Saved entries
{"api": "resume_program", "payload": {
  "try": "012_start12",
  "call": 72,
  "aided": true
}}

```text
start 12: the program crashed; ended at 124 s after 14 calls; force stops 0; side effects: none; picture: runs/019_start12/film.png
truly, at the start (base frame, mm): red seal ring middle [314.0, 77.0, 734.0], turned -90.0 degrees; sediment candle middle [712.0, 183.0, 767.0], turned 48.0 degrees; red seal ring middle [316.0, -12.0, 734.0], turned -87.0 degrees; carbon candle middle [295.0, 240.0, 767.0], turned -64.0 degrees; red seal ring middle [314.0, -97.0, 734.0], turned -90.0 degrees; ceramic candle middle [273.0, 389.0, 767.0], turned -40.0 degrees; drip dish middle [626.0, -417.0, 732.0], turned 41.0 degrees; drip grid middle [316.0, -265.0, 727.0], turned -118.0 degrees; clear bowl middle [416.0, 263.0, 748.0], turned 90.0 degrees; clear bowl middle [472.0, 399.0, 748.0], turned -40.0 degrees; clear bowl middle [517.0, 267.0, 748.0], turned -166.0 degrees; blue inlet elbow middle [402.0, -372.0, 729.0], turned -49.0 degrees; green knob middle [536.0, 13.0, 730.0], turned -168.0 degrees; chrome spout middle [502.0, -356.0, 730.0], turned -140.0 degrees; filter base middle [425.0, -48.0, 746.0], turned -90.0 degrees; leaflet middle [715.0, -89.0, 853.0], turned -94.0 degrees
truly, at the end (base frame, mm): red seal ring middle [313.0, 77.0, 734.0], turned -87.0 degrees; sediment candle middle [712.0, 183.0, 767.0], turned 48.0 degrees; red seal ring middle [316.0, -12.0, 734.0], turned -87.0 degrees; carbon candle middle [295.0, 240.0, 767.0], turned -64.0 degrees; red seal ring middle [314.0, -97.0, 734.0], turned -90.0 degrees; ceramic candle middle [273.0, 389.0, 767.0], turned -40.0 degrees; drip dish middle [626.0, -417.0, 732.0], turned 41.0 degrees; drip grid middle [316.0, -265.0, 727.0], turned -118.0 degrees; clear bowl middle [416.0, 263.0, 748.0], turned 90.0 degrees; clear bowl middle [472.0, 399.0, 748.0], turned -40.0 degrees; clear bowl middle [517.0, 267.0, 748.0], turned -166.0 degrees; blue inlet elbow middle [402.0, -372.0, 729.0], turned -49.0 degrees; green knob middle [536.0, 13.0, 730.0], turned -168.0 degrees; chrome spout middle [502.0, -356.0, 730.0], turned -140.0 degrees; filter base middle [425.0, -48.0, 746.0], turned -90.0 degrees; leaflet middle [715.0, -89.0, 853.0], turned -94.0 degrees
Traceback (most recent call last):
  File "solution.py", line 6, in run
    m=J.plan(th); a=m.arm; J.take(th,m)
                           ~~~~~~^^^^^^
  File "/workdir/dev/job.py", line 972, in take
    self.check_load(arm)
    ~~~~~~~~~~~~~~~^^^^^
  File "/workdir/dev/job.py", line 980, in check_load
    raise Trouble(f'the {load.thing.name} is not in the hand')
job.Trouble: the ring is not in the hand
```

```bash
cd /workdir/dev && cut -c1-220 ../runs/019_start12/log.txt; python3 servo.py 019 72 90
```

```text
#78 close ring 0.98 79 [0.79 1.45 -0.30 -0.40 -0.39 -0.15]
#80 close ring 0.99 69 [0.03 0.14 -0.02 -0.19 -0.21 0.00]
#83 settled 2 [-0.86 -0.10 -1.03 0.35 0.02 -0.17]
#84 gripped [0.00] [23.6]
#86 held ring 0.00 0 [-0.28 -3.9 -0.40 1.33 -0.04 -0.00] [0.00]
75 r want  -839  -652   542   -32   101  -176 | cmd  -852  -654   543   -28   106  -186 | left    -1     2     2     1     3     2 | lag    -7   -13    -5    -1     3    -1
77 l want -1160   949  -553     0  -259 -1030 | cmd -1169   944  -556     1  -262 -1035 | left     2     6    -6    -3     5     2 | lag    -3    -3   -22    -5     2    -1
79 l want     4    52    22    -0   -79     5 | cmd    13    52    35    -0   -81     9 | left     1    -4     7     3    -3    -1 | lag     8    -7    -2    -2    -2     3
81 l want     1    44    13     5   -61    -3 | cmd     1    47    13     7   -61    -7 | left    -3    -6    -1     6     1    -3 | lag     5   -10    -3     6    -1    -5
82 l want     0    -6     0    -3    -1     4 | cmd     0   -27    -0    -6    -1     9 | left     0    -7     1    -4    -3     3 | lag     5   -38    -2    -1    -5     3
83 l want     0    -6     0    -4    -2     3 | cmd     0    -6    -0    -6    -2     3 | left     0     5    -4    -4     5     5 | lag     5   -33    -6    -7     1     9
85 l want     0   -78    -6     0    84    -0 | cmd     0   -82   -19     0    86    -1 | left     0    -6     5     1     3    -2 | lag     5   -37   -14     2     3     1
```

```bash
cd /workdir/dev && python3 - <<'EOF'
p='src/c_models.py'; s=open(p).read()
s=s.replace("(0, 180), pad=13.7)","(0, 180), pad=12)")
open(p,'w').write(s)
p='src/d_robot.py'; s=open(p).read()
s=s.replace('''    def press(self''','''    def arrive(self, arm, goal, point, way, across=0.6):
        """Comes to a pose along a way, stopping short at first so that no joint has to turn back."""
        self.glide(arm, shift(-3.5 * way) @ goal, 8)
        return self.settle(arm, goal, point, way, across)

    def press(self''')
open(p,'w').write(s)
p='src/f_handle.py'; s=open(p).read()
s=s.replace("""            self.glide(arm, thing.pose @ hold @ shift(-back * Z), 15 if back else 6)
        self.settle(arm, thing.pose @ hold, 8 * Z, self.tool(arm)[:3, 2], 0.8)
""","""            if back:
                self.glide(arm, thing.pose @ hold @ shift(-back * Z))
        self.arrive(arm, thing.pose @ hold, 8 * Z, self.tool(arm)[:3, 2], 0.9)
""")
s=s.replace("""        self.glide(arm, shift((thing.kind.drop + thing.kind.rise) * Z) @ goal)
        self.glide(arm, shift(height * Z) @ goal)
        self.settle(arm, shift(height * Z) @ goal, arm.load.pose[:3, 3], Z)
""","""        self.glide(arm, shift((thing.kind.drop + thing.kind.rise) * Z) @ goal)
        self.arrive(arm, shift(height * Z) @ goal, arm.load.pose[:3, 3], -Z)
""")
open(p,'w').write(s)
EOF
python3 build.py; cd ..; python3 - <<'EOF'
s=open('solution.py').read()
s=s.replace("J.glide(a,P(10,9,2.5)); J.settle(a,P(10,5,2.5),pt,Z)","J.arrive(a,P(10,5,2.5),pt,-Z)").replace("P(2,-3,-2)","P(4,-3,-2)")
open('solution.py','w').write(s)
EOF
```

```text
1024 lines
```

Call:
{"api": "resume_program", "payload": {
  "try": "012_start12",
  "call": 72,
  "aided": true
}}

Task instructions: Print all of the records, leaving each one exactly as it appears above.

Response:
{"api": "resume_program", "payload": {
  "try": "012_start12",
  "call": 72,
  "aided": true
}}

```text
start 12: the program crashed; ended at 124 s after 14 calls; force stops 0; side effects: none; picture: runs/019_start12/film.png
truly, at the start (base frame, mm): red seal ring middle [314.0, 77.0, 734.0], turned -90.0 degrees; sediment candle middle [712.0, 183.0, 767.0], turned 48.0 degrees; red seal ring middle [316.0, -12.0, 734.0], turned -87.0 degrees; carbon candle middle [295.0, 240.0, 767.0], turned -64.0 degrees; red seal ring middle [314.0, -97.0, 734.0], turned -90.0 degrees; ceramic candle middle [273.0, 389.0, 767.0], turned -40.0 degrees; drip dish middle [626.0, -417.0, 732.0], turned 41.0 degrees; drip grid middle [316.0, -265.0, 727.0], turned -118.0 degrees; clear bowl middle [416.0, 263.0, 748.0], turned 90.0 degrees; clear bowl middle [472.0, 399.0, 748.0], turned -40.0 degrees; clear bowl middle [517.0, 267.0, 748.0], turned -166.0 degrees; blue inlet elbow middle [402.0, -372.0, 729.0], turned -49.0 degrees; green knob middle [536.0, 13.0, 730.0], turned -168.0 degrees; chrome spout middle [502.0, -356.0, 730.0], turned -140.0 degrees; filter base middle [425.0, -48.0, 746.0], turned -90.0 degrees; leaflet middle [715.0, -89.0, 853.0], turned -94.0 degrees
truly, at the end (base frame, mm): red seal ring middle [313.0, 77.0, 734.0], turned -87.0 degrees; sediment candle middle [712.0, 183.0, 767.0], turned 48.0 degrees; red seal ring middle [316.0, -12.0, 734.0], turned -87.0 degrees; carbon candle middle [295.0, 240.0, 767.0], turned -64.0 degrees; red seal ring middle [314.0, -97.0, 734.0], turned -90.0 degrees; ceramic candle middle [273.0, 389.0, 767.0], turned -40.0 degrees; drip dish middle [626.0, -417.0, 732.0], turned 41.0 degrees; drip grid middle [316.0, -265.0, 727.0], turned -118.0 degrees; clear bowl middle [416.0, 263.0, 748.0], turned 90.0 degrees; clear bowl middle [472.0, 399.0, 748.0], turned -40.0 degrees; clear bowl middle [517.0, 267.0, 748.0], turned -166.0 degrees; blue inlet elbow middle [402.0, -372.0, 729.0], turned -49.0 degrees; green knob middle [536.0, 13.0, 730.0], turned -168.0 degrees; chrome spout middle [502.0, -356.0, 730.0], turned -140.0 degrees; filter base middle [425.0, -48.0, 746.0], turned -90.0 degrees; leaflet middle [715.0, -89.0, 853.0], turned -94.0 degrees
Traceback (most recent call last):
  File "solution.py", line 6, in run
    m=J.plan(th); a=m.arm; J.take(th,m)
                           ~~~~~~^^^^^^
  File "/workdir/dev/job.py", line 972, in take
    self.check_load(arm)
    ~~~~~~~~~~~~~~~^^^^^
  File "/workdir/dev/job.py", line 980, in check_load
    raise Trouble(f'the {load.thing.name} is not in the hand')
job.Trouble: the ring is not in the hand
```

```bash
cd /workdir/dev && cut -c1-220 ../runs/019_start12/log.txt; python3 servo.py 019 72 90
```

```text
#78 close ring 0.98 79 [0.79 1.45 -0.30 -0.40 -0.39 -0.15]
#80 close ring 0.99 69 [0.03 0.14 -0.02 -0.19 -0.21 0.00]
#83 settled 2 [-0.86 -0.10 -1.03 0.35 0.02 -0.17]
#84 gripped [0.00] [23.6]
#86 held ring 0.00 0 [-0.28 -3.9 -0.40 1.33 -0.04 -0.00] [0.00]
75 r want  -839  -652   542   -32   101  -176 | cmd  -852  -654   543   -28   106  -186 | left    -1     2     2     1     3     2 | lag    -7   -13    -5    -1     3    -1
77 l want -1160   949  -553     0  -259 -1030 | cmd -1169   944  -556     1  -262 -1035 | left     2     6    -6    -3     5     2 | lag    -3    -3   -22    -5     2    -1
79 l want     4    52    22    -0   -79     5 | cmd    13    52    35    -0   -81     9 | left     1    -4     7     3    -3    -1 | lag     8    -7    -2    -2    -2     3
81 l want     1    44    13     5   -61    -3 | cmd     1    47    13     7   -61    -7 | left    -3    -6    -1     6     1    -3 | lag     5   -10    -3     6    -1    -5
82 l want     0    -6     0    -3    -1     4 | cmd     0   -27    -0    -6    -1     9 | left     0    -7     1    -4    -3     3 | lag     5   -38    -2    -1    -5     3
83 l want     0    -6     0    -4    -2     3 | cmd     0    -6    -0    -6    -2     3 | left     0     5    -4    -4     5     5 | lag     5   -33    -6    -7     1     9
85 l want     0   -78    -6     0    84    -0 | cmd     0   -82   -19     0    86    -1 | left     0    -6     5     1     3    -2 | lag     5   -37   -14     2     3     1
```

```bash
cd /workdir/dev && python3 - <<'EOF'
p='src/c_models.py'; s=open(p).read()
s=s.replace("(0, 180), pad=13.7)","(0, 180), pad=12)")
open(p,'w').write(s)
p='src/d_robot.py'; s=open(p).read()
s=s.replace('''    def press(self''','''    def arrive(self, arm, goal, point, way, across=0.6):
        """Comes to a pose along a way, stopping short at first so that no joint has to turn back."""
        self.glide(arm, shift(-3.5 * way) @ goal, 8)
        return self.settle(arm, goal, point, way, across)

    def press(self''')
open(p,'w').write(s)
p='src/f_handle.py'; s=open(p).read()
s=s.replace("""            self.glide(arm, thing.pose @ hold @ shift(-back * Z), 15 if back else 6)
        self.settle(arm, thing.pose @ hold, 8 * Z, self.tool(arm)[:3, 2], 0.8)
""","""            if back:
                self.glide(arm, thing.pose @ hold @ shift(-back * Z))
        self.arrive(arm, thing.pose @ hold, 8 * Z, self.tool(arm)[:3, 2], 0.9)
""")
s=s.replace("""        self.glide(arm, shift((thing.kind.drop + thing.kind.rise) * Z) @ goal)
        self.glide(arm, shift(height * Z) @ goal)
        self.settle(arm, shift(height * Z) @ goal, arm.load.pose[:3, 3], Z)
""","""        self.glide(arm, shift((thing.kind.drop + thing.kind.rise) * Z) @ goal)
        self.arrive(arm, shift(height * Z) @ goal, arm.load.pose[:3, 3], -Z)
""")
open(p,'w').write(s)
EOF
python3 build.py; cd ..; python3 - <<'EOF'
s=open('solution.py').read()
s=s.replace("J.glide(a,P(10,9,2.5)); J.settle(a,P(10,5,2.5),pt,Z)","J.arrive(a,P(10,5,2.5),pt,-Z)").replace("P(2,-3,-2)","P(4,-3,-2)")
open('solution.py','w').write(s)
EOF
```

```text
1024 lines
```

Call:
{"api": "resume_program", "payload": {
  "try": "012_start12",
  "call": 72,
  "aided": true
}}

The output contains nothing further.